Now all we have to do is move the actual particle at the center to close the circle. Since we’re in a post-sim tree, moving the particle around doesn’t invalidate our original simulation, it just makes the change for rendering – as far as the “simulation” ice operator is concerned the particle hasn’t moved. So, let’s make the point position the same as the last point on the strand. To get that last point, we can “pop” it from the strandPosition array. Pop just takes the last member of an array, so it’s a handy way to get the value we want in this case. So we get the strandPosition array, pop the last value, and use that as our new point position.

Pretty simple, isn’t it? In the next post, we will adjust the circle to match the particle’s orientation, and then we’ll use this whole setup to create a series of concentric rings around each simulated point. Cheers – AM

 

Plus… seeing stars…

Post-simulation and softimage ICE (part 1)

“What happens in the post simulation tree stays in the post simulation tree”

A quick review: ICE operators are evaluated differently depending on where they reside in the construction history (also known as the operator stack or modifier stack.) When an ICE tree is under the modeling region it is evaluated every frame unless a simulation region exists – if it does, it is evaluated once. An ice operator under simulation is evaluated every frame, and all data is updated every frame. In other words, changes persist and appear in the next frame – if you move a point, in the next frame that change is reflected. And when an ice operator is in a post-simulation region, it is evaluated every frame but changes are discarded. The “lower” regions evaluated first, then each region “above” it in the explorer, like so:

This is very, very useful. You can have an entire simulation going in the simulation region, and then do stuff to it prior to display. For instance, you could cull out all particles which aren’t visible to the camera to reduce cache size and speed evaluation. You can calculate per-particle lighting prior to rendering it, to control lighting entirely within ICE. Or, in the example below, you can move points around without altering the original simulation.

Example: Strand shapes

Here’s an interesting “look” done entirely with strands in ICE. A typical particle simulation has been used as input for an ICE operator in a post-simulation region, which uses the simulation as a basis to draw many circular strands.

First, I made a very basic particle simulation:

Then, in a post-simulation tree, I drew the strands.

… So you can see that for this effect the bulk of the work was done in the post-sim ICE tree. I use the point positions and orientation from the simulation as a center point around which I add new particles with strands. In my next post I’ll show exactly what I did, but the point I’m getting at here is that things don’t have to end with merely a simulation. You can get into some very cool stuff by considering each frame of a simulation (or a cached result) as a starting point. You can deform your entire simulation, rig it to a character, light it, or perform housekeeping tasks like camera frustrum culling. You can even treat the entire simulation as a single unit and scatter it – they sky’s the limit.

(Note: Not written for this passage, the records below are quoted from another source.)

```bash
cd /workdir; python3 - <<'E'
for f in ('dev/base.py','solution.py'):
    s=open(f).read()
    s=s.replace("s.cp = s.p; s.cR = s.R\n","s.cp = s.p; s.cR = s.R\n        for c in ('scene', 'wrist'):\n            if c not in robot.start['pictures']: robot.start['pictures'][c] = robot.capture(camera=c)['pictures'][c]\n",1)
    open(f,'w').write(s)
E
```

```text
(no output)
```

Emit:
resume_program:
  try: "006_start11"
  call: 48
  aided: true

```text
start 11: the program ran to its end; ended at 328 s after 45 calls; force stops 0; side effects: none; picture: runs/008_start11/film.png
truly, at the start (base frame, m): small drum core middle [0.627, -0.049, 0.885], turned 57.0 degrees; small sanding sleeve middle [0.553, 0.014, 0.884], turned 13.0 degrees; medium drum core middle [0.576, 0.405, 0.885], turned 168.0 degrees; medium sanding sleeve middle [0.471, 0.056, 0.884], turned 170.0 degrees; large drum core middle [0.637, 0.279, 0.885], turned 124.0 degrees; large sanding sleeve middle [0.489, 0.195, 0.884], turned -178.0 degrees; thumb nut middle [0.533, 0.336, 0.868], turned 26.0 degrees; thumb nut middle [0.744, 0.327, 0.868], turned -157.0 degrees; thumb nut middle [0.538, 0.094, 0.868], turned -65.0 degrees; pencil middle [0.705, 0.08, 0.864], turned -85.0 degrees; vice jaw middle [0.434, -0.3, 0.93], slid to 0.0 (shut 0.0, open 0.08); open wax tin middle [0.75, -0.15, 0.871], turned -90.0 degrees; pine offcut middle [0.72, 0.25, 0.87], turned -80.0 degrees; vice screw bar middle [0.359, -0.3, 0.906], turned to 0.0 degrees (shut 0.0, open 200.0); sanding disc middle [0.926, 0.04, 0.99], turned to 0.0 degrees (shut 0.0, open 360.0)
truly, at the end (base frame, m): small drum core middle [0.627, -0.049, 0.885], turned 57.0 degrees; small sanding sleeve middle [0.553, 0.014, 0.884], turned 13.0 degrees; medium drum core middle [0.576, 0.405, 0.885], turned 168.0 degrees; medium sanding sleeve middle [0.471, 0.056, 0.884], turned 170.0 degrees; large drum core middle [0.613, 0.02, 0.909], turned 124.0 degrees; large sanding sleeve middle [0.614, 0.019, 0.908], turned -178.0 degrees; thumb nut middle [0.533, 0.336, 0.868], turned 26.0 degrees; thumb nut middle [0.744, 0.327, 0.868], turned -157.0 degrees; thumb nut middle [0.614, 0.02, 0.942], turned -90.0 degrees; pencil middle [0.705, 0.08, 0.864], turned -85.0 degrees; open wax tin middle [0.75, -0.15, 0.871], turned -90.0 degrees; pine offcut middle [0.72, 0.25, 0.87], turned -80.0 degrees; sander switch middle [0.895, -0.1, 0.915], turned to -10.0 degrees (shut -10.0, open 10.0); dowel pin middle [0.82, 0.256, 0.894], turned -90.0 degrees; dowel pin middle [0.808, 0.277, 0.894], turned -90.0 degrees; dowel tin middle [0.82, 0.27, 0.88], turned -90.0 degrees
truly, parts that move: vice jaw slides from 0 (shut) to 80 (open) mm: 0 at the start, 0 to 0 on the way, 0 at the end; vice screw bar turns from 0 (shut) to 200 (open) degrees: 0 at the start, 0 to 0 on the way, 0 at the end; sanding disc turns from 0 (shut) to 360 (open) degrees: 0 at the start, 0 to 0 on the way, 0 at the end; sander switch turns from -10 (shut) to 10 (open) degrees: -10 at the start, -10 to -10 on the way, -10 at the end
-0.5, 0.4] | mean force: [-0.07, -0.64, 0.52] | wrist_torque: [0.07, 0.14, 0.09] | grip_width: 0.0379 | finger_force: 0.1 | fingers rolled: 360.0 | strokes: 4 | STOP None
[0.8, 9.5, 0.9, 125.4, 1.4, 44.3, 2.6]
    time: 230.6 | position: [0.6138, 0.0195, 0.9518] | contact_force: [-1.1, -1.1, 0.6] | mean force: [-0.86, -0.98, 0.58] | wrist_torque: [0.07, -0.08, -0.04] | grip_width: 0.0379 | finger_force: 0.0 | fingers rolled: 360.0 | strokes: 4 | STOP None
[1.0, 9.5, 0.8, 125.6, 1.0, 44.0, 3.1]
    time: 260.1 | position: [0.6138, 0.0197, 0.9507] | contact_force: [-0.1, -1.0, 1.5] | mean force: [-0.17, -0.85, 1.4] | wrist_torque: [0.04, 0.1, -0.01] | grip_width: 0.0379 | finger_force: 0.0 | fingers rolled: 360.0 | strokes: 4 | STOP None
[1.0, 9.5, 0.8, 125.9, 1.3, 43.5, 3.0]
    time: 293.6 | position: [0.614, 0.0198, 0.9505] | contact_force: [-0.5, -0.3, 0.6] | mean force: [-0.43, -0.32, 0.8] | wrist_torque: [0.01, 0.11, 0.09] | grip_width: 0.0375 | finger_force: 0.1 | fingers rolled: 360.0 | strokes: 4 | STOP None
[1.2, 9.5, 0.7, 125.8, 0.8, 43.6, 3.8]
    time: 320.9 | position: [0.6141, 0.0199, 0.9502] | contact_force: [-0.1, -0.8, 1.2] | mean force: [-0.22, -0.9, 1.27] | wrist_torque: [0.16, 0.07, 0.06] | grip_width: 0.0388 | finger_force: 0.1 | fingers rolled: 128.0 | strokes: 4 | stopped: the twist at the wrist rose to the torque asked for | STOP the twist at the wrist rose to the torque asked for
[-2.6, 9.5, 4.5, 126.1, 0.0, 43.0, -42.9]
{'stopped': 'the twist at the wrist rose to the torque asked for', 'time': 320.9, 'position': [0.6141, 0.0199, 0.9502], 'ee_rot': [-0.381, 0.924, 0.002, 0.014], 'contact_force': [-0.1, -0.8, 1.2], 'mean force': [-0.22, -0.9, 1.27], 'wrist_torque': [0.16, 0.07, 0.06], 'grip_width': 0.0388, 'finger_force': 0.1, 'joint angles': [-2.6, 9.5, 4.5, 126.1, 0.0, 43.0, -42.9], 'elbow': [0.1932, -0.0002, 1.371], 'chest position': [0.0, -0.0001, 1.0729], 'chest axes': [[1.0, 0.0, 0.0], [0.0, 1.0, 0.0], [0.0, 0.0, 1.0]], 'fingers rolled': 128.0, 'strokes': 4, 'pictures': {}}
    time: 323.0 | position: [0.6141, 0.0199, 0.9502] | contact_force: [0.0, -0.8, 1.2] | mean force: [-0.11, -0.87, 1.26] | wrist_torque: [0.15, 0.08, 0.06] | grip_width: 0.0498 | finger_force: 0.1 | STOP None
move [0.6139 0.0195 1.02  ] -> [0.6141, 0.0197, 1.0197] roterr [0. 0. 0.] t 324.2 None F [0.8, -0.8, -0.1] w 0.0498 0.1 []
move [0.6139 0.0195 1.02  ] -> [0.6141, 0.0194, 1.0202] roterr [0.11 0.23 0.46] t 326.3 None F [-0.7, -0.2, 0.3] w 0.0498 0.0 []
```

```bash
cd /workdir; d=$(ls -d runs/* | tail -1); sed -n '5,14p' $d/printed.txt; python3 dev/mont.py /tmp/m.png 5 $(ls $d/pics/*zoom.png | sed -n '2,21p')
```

A quick note about motion blur:

When I wax rhapsodic about the post simulation tree the most frequent argument I run into is that moving particles around in a post-simulation operator invalidates motion blur calculations. This is true. Motion blur is based on the velocity of a particle, which can be considered a vector from the previous point position to the current. In the post simulation operators, the previous location is unavailable… it’s like a dog’s sense of time, only what exists “now” has any meaning. So, you have to do some extra work if you need motion blur. Basically, you store the previous point position into a user variable which can be read by your post simulation ICE  tree and use that information to calculate not only how you wish to move a particle, but how you moved it in the prior frame as well. From this you can calculate a valid velocity to pass to the renderer for motion blurring. That sounds awful, but it’s not really that bad. (Still, it would be handy if the devs gave us an easier workflow than this, for instance could they store and give us access to post-sim point positions and velocity or something?)